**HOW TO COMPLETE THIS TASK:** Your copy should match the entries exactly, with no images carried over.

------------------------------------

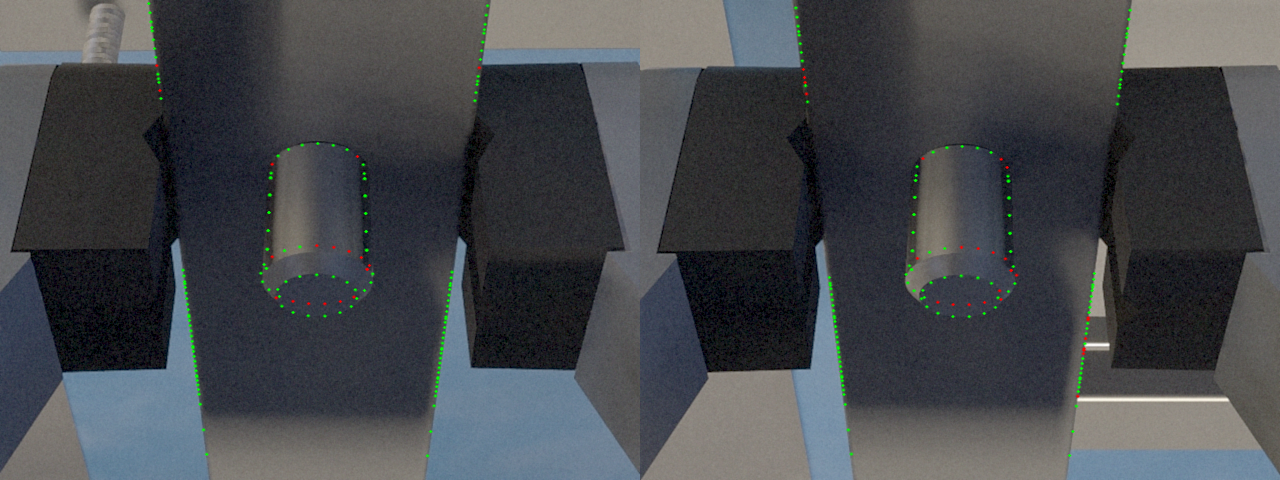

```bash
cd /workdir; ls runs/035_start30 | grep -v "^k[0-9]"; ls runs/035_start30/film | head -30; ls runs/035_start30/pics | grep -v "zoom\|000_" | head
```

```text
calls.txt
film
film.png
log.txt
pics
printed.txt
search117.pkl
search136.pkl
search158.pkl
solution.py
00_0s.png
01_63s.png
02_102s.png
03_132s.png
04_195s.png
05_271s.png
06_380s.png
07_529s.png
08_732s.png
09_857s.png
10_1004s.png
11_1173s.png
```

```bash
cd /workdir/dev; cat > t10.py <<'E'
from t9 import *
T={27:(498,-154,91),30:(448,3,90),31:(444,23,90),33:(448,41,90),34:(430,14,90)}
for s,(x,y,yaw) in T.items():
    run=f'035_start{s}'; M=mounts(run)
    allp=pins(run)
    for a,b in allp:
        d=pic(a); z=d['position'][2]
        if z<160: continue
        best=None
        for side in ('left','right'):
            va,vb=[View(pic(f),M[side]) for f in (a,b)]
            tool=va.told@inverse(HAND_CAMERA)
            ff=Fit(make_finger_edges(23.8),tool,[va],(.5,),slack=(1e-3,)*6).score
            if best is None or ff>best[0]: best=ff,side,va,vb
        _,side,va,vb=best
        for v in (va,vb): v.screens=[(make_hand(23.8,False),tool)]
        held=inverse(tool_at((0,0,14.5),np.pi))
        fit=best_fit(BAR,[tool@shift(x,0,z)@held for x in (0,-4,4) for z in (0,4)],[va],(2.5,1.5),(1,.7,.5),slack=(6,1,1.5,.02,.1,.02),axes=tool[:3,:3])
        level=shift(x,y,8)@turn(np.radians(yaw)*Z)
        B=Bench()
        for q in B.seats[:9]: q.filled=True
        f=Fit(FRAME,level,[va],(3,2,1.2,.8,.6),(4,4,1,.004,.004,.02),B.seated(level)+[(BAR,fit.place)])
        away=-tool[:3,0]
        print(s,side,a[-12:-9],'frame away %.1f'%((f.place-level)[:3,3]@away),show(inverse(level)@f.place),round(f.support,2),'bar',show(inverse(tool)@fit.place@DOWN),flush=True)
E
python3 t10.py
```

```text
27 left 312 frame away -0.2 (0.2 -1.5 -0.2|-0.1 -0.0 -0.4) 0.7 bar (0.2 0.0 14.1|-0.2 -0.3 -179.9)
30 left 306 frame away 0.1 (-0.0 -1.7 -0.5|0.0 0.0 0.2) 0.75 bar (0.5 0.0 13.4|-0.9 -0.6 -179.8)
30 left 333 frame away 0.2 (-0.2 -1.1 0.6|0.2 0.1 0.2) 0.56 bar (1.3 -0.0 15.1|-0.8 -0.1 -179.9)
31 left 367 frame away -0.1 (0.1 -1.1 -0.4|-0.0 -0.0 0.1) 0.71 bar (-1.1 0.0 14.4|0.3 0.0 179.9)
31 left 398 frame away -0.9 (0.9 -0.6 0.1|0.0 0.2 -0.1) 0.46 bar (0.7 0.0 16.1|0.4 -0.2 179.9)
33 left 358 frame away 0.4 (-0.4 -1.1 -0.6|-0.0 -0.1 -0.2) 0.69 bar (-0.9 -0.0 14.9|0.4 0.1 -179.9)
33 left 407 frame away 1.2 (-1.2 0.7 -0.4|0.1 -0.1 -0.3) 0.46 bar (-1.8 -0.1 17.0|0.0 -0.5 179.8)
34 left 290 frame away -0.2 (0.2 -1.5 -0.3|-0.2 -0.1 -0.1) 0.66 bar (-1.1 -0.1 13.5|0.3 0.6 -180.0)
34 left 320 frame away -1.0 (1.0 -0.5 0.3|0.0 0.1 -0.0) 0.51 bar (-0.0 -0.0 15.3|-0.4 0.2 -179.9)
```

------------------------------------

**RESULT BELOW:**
```bash
cd /workdir; ls runs/035_start30 | grep -v "^k[0-9]"; ls runs/035_start30/film | head -30; ls runs/035_start30/pics | grep -v "zoom\|000_" | head
```

```text
calls.txt
film
film.png
log.txt
pics
printed.txt
search117.pkl
search136.pkl
search158.pkl
solution.py
00_0s.png
01_63s.png
02_102s.png
03_132s.png
04_195s.png
05_271s.png
06_380s.png
07_529s.png
08_732s.png
09_857s.png
10_1004s.png
11_1173s.png
```

```bash
cd /workdir/dev; cat > t10.py <<'E'
from t9 import *
T={27:(498,-154,91),30:(448,3,90),31:(444,23,90),33:(448,41,90),34:(430,14,90)}
for s,(x,y,yaw) in T.items():
    run=f'035_start{s}'; M=mounts(run)
    allp=pins(run)
    for a,b in allp:
        d=pic(a); z=d['position'][2]
        if z<160: continue
        best=None
        for side in ('left','right'):
            va,vb=[View(pic(f),M[side]) for f in (a,b)]
            tool=va.told@inverse(HAND_CAMERA)
            ff=Fit(make_finger_edges(23.8),tool,[va],(.5,),slack=(1e-3,)*6).score
            if best is None or ff>best[0]: best=ff,side,va,vb
        _,side,va,vb=best
        for v in (va,vb): v.screens=[(make_hand(23.8,False),tool)]
        held=inverse(tool_at((0,0,14.5),np.pi))
        fit=best_fit(BAR,[tool@shift(x,0,z)@held for x in (0,-4,4) for z in (0,4)],[va],(2.5,1.5),(1,.7,.5),slack=(6,1,1.5,.02,.1,.02),axes=tool[:3,:3])
        level=shift(x,y,8)@turn(np.radians(yaw)*Z)
        B=Bench()
        for q in B.seats[:9]: q.filled=True
        f=Fit(FRAME,level,[va],(3,2,1.2,.8,.6),(4,4,1,.004,.004,.02),B.seated(level)+[(BAR,fit.place)])
        away=-tool[:3,0]
        print(s,side,a[-12:-9],'frame away %.1f'%((f.place-level)[:3,3]@away),show(inverse(level)@f.place),round(f.support,2),'bar',show(inverse(tool)@fit.place@DOWN),flush=True)
E
python3 t10.py
```

```text
27 left 312 frame away -0.2 (0.2 -1.5 -0.2|-0.1 -0.0 -0.4) 0.7 bar (0.2 0.0 14.1|-0.2 -0.3 -179.9)
30 left 306 frame away 0.1 (-0.0 -1.7 -0.5|0.0 0.0 0.2) 0.75 bar (0.5 0.0 13.4|-0.9 -0.6 -179.8)
30 left 333 frame away 0.2 (-0.2 -1.1 0.6|0.2 0.1 0.2) 0.56 bar (1.3 -0.0 15.1|-0.8 -0.1 -179.9)
31 left 367 frame away -0.1 (0.1 -1.1 -0.4|-0.0 -0.0 0.1) 0.71 bar (-1.1 0.0 14.4|0.3 0.0 179.9)
31 left 398 frame away -0.9 (0.9 -0.6 0.1|0.0 0.2 -0.1) 0.46 bar (0.7 0.0 16.1|0.4 -0.2 179.9)
33 left 358 frame away 0.4 (-0.4 -1.1 -0.6|-0.0 -0.1 -0.2) 0.69 bar (-0.9 -0.0 14.9|0.4 0.1 -179.9)
33 left 407 frame away 1.2 (-1.2 0.7 -0.4|0.1 -0.1 -0.3) 0.46 bar (-1.8 -0.1 17.0|0.0 -0.5 179.8)
34 left 290 frame away -0.2 (0.2 -1.5 -0.3|-0.2 -0.1 -0.1) 0.66 bar (-1.1 -0.1 13.5|0.3 0.6 -180.0)
34 left 320 frame away -1.0 (1.0 -0.5 0.3|0.0 0.1 -0.0) 0.51 bar (-0.0 -0.0 15.3|-0.4 0.2 -179.9)
```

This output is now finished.